Participants will receive a package of ingredients and materials for the seminar during the week of April 3. You'll need a computer or phone that can access Zoom, a clean workspace or countertop, and a warm beverage to enjoy while you listen. Your loaf will be done at 4:30 and should rest overnight (or up to 48 hours) and you can bake it on Monday or Tuesday. Families are welcome to participate together.


Kendall Vanderslide - Portrait

About Kendall

Hello! I’m Kendall Vanderslice – yes, before you ask, that is my true name.

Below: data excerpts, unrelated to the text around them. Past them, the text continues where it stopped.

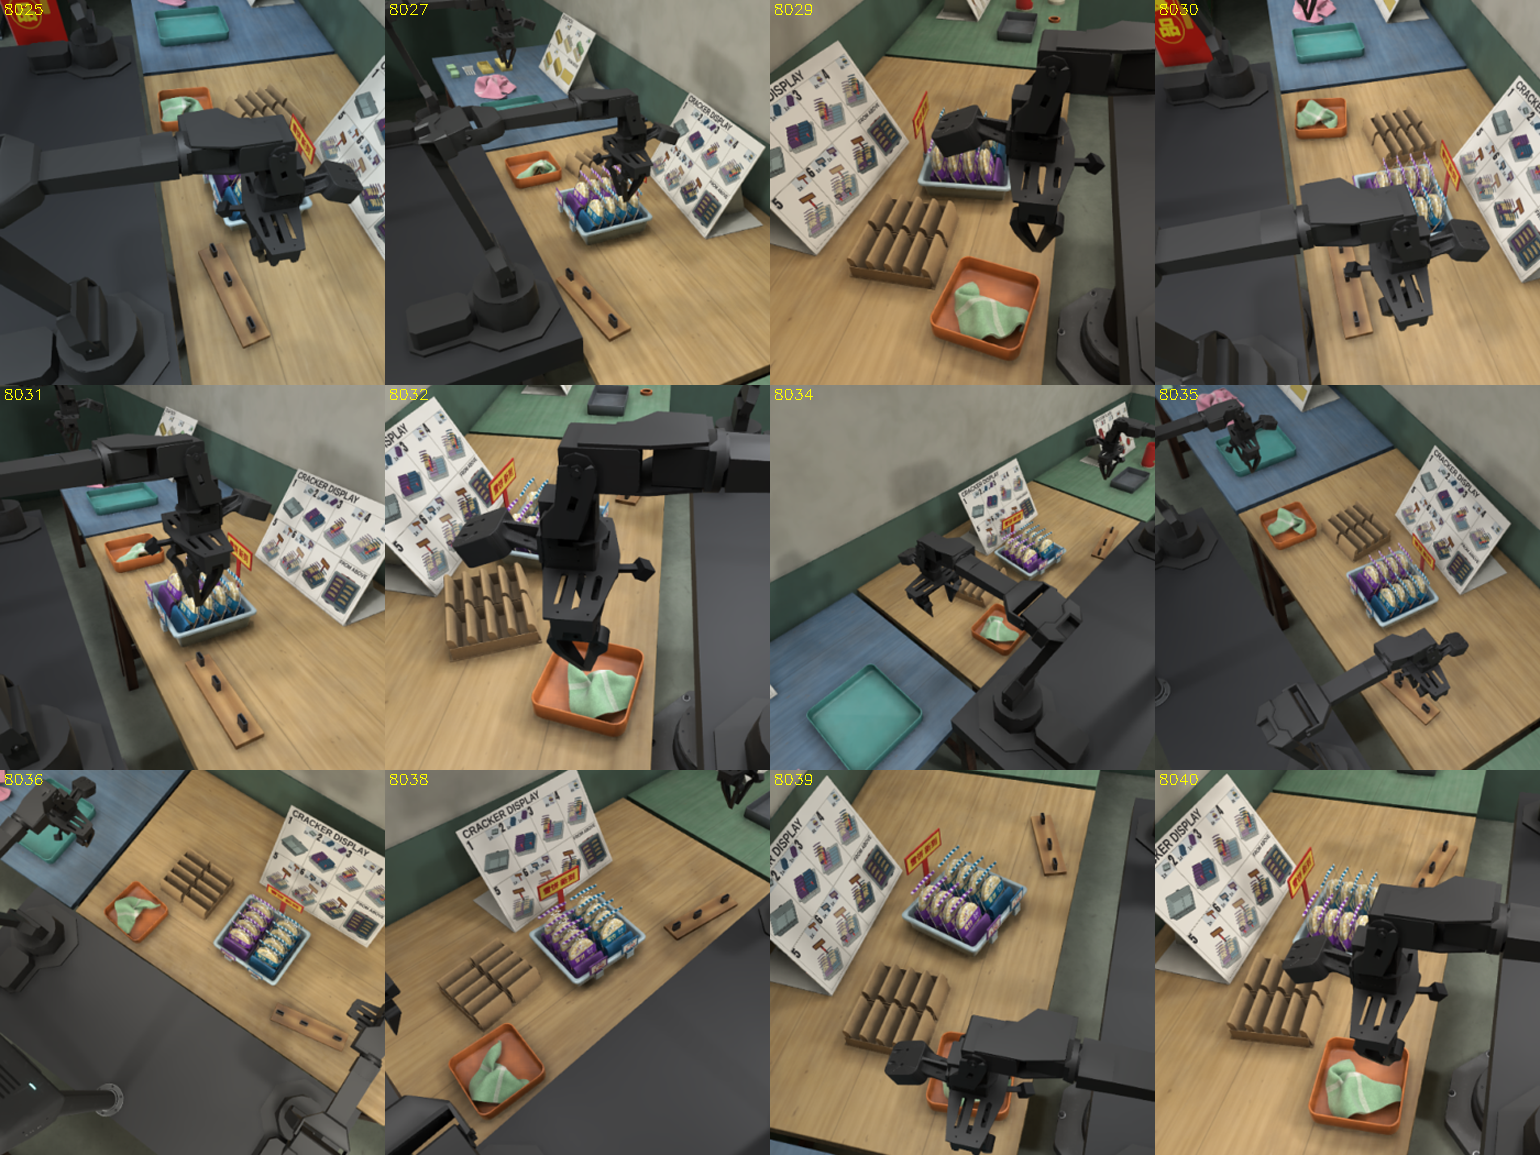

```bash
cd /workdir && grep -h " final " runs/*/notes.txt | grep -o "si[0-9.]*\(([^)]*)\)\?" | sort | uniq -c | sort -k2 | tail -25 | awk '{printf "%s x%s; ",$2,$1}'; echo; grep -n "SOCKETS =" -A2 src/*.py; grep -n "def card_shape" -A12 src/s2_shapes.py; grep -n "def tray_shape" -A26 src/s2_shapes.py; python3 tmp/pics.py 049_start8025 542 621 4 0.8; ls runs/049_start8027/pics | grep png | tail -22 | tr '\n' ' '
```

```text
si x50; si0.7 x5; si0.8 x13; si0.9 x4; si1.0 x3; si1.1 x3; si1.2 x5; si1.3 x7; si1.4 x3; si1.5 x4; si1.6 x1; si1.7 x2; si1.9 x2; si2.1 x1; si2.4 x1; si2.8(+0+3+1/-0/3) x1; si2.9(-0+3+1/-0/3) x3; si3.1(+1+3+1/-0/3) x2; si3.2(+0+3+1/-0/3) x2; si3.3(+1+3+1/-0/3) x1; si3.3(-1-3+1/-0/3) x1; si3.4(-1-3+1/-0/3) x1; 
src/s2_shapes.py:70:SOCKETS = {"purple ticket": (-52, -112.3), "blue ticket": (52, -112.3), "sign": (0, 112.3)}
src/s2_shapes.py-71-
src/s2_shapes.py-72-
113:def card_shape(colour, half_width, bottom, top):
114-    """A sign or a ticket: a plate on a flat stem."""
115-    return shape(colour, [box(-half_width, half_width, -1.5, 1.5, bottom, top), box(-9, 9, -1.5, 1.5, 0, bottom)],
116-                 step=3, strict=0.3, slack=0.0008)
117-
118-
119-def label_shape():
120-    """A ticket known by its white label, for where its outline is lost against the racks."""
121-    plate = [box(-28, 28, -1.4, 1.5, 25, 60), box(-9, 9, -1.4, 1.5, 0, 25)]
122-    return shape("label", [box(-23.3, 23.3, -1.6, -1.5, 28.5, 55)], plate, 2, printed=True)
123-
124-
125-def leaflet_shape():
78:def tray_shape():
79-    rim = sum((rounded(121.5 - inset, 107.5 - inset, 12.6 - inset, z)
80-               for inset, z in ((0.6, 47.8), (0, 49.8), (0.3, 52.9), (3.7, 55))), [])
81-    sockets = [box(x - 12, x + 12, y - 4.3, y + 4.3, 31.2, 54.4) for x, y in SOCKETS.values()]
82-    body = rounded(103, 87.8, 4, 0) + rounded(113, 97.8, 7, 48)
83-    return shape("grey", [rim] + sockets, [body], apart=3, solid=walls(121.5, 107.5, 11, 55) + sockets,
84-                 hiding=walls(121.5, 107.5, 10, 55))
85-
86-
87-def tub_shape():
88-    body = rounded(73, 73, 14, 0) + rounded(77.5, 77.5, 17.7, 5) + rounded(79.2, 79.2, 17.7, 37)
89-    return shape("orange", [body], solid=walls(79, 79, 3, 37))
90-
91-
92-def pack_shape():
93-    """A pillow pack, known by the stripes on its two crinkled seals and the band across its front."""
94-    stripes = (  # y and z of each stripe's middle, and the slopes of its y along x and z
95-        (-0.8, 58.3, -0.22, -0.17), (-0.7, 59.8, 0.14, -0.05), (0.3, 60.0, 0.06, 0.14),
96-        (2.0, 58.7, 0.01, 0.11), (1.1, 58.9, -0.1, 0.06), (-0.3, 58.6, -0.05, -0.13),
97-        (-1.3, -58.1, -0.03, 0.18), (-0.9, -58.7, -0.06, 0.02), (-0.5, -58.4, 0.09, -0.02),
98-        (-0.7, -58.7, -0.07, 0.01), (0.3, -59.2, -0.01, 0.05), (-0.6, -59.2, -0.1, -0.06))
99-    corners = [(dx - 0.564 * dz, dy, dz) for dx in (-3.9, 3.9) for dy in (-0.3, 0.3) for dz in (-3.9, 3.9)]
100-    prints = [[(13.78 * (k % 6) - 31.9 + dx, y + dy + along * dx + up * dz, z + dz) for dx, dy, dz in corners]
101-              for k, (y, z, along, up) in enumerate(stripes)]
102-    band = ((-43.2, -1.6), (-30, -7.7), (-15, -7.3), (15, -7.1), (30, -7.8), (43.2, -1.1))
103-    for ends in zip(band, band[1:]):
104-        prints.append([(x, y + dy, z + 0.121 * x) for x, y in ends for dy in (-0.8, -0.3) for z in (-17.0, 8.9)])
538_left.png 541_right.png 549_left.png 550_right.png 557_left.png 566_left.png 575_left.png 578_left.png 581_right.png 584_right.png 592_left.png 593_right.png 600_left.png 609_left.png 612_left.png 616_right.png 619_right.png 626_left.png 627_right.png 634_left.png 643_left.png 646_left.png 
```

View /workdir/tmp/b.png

It’s just by chance (or the humor of God) that I ended up in a field so fitting. I’m a baker and writer, whose best thinking occurs as I work dough between my hands; I scribble down thoughts on pieces of parchment dusted in flour, until I can parse them out later before my keyboard. When I embarked on a career as a pastry chef, I found that my love of bread transformed the ways I read scripture. Fascinated by God’s use of food throughout the arc of the Gospel, I merged my work in the kitchen with academic study of food and theology.

I founded the educational nonprofit Edible Theology as an outlet for further research and public engagement in this sphere.

I’m a graduate of Wheaton College in Illinois (BA Anthropology), where I began engaging questions of food and faith. Interested in commensality—or, the social dynamics of eating together—I studied food at Boston University (MLA Gastronomy). My thesis on church meals sparked a range of theological questions, leading me to Duke University where I wrote a thesis on the theology of bread (MTS). In 2018 I was named a James Beard Foundation national scholar for my work on food and religion.

My first book, We Will Feast: Rethinking Dinner, Worship, and the Community of God, released May 2019. My second book, on bread, is forthcoming with Tyndale in spring 2023.